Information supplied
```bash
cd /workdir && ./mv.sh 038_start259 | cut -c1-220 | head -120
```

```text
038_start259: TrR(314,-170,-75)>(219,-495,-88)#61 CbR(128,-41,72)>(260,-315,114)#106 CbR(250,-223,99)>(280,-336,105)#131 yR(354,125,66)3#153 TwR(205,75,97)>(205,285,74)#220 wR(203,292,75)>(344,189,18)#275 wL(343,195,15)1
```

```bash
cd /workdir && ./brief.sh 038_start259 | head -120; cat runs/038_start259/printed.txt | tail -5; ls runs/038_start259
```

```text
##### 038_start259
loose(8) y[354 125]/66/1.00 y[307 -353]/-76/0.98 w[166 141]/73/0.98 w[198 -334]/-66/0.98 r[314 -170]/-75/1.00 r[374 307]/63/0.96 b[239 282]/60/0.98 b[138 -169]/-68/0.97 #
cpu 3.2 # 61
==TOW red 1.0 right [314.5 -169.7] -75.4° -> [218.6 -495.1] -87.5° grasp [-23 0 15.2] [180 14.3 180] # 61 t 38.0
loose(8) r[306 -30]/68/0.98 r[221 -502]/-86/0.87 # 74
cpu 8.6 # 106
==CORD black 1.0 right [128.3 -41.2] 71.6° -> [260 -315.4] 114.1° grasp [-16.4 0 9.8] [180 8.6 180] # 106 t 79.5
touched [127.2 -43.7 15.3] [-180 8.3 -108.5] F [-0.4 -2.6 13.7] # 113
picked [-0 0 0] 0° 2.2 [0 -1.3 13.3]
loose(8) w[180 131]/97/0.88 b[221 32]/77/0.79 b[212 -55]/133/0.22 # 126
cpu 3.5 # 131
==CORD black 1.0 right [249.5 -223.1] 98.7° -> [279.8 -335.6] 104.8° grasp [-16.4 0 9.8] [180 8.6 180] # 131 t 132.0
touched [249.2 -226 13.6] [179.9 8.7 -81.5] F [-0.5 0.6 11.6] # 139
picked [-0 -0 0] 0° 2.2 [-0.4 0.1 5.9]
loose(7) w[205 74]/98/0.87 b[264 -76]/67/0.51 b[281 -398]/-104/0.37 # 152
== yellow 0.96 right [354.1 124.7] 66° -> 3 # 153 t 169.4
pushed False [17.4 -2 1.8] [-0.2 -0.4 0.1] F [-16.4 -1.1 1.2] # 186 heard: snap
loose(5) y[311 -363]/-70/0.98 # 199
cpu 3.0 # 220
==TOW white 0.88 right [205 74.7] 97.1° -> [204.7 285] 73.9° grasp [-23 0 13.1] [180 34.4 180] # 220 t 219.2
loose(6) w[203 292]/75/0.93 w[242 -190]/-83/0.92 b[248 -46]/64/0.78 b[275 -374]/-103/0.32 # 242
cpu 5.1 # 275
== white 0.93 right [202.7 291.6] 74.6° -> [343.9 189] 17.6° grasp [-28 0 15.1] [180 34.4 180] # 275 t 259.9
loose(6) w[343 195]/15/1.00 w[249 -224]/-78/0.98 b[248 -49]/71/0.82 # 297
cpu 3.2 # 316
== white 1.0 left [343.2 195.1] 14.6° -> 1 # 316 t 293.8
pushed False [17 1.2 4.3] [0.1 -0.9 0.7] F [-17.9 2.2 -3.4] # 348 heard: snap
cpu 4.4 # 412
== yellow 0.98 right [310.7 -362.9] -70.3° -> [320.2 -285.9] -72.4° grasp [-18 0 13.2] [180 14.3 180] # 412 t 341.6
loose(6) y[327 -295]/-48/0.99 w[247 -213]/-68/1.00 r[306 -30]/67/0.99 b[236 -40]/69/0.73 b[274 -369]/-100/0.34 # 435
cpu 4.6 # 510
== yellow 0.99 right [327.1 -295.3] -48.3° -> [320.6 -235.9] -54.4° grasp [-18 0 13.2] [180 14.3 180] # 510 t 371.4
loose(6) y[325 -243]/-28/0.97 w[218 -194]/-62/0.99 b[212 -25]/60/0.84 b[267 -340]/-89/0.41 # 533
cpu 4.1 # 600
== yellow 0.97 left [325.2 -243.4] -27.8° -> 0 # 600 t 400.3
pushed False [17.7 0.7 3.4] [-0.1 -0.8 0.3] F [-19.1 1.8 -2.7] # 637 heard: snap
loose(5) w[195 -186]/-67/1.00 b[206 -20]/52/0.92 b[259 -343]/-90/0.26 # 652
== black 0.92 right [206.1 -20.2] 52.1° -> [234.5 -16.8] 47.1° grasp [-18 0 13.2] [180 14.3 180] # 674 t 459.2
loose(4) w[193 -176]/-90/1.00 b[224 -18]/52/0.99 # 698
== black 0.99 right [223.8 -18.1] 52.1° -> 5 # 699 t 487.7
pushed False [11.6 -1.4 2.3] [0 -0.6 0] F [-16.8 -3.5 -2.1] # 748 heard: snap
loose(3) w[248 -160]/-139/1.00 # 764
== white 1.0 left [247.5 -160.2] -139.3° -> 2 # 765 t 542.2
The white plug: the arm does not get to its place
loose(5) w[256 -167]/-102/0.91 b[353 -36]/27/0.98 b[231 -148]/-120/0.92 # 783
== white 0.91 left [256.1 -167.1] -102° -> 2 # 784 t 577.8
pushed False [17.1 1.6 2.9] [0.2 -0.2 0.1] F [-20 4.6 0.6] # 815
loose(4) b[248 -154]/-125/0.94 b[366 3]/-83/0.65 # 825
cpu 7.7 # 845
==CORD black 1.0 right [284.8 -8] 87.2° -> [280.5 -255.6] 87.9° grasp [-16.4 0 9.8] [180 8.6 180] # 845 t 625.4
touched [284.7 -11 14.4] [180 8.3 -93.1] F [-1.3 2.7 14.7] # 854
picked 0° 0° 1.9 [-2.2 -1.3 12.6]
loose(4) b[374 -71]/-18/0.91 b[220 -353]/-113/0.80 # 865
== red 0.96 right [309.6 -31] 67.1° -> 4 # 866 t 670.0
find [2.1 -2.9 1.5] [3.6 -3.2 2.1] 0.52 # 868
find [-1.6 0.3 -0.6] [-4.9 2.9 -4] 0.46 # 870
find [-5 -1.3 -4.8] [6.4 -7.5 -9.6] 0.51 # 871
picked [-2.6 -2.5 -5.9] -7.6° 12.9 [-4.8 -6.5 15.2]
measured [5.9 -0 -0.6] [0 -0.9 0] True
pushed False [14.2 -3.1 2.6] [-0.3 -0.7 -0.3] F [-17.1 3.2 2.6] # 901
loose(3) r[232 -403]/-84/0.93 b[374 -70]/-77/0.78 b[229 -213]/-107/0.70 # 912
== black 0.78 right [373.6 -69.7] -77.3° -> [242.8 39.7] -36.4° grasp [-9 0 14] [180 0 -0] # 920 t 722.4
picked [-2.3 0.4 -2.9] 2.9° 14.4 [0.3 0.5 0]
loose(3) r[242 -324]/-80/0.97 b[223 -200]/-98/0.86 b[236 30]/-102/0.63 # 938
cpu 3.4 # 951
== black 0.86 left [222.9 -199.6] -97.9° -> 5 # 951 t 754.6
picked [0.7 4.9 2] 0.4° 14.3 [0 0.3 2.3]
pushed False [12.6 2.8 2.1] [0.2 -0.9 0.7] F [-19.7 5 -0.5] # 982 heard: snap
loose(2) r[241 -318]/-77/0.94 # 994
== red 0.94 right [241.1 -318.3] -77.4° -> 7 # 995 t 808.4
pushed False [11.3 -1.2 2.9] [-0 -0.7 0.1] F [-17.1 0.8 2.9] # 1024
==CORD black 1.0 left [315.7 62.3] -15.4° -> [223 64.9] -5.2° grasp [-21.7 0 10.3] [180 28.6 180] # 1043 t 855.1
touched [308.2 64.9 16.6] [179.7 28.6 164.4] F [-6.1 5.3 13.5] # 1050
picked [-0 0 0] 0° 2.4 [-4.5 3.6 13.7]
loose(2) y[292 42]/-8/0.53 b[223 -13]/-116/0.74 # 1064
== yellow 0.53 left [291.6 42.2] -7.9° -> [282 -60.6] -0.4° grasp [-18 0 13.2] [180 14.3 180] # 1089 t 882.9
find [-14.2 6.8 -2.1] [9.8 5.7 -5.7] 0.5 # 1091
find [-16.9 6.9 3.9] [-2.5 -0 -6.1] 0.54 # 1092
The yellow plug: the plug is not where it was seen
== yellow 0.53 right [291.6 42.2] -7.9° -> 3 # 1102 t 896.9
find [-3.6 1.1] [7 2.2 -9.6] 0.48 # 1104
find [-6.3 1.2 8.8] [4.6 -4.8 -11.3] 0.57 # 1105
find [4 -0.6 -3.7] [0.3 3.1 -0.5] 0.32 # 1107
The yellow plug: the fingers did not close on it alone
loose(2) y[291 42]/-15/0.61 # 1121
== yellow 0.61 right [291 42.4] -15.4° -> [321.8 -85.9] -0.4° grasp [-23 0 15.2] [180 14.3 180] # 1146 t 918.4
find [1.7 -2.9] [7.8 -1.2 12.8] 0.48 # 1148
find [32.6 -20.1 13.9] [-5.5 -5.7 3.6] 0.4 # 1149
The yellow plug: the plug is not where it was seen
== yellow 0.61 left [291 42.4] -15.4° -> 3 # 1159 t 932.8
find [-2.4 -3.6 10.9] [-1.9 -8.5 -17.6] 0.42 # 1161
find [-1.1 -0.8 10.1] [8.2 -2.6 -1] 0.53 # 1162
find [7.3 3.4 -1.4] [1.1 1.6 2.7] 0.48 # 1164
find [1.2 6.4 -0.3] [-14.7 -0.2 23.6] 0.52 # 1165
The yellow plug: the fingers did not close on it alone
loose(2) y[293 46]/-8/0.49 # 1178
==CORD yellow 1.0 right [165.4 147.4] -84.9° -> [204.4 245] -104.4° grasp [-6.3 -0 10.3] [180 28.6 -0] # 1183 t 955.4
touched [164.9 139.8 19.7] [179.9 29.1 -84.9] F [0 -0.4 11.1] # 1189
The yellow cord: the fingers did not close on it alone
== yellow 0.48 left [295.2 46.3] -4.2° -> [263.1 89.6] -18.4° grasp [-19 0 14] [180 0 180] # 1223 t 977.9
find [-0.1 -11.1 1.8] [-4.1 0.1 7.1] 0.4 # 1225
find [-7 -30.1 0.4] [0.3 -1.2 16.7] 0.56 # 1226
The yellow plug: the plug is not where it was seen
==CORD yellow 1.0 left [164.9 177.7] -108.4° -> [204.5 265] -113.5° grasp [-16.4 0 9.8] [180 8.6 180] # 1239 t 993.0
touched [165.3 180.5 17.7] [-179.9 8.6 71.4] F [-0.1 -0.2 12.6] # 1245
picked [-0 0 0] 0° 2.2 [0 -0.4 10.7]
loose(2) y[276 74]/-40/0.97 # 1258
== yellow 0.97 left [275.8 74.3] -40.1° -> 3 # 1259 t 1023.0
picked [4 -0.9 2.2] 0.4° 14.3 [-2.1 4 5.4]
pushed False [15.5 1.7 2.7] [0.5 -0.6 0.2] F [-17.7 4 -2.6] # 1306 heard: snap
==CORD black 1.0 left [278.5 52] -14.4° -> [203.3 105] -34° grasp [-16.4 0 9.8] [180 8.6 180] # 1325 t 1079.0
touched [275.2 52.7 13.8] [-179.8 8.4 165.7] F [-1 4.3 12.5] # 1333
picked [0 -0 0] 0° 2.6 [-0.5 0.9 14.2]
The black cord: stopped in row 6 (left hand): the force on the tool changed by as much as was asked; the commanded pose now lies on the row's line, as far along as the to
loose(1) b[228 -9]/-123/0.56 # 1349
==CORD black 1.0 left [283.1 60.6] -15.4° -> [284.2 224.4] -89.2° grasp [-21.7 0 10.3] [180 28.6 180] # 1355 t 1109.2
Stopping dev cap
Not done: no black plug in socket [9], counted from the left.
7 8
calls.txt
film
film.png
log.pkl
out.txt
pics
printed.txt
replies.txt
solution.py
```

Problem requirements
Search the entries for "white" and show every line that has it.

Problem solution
==TOW white 0.88 right [205 74.7] 97.1° -> [204.7 285] 73.9° grasp [-23 0 13.1] [180 34.4 180] # 220 t 219.2
== white 0.93 right [202.7 291.6] 74.6° -> [343.9 189] 17.6° grasp [-28 0 15.1] [180 34.4 180] # 275 t 259.9
== white 1.0 left [343.2 195.1] 14.6° -> 1 # 316 t 293.8
== white 1.0 left [247.5 -160.2] -139.3° -> 2 # 765 t 542.2
The white plug: the arm does not get to its place
== white 0.91 left [256.1 -167.1] -102° -> 2 # 784 t 577.8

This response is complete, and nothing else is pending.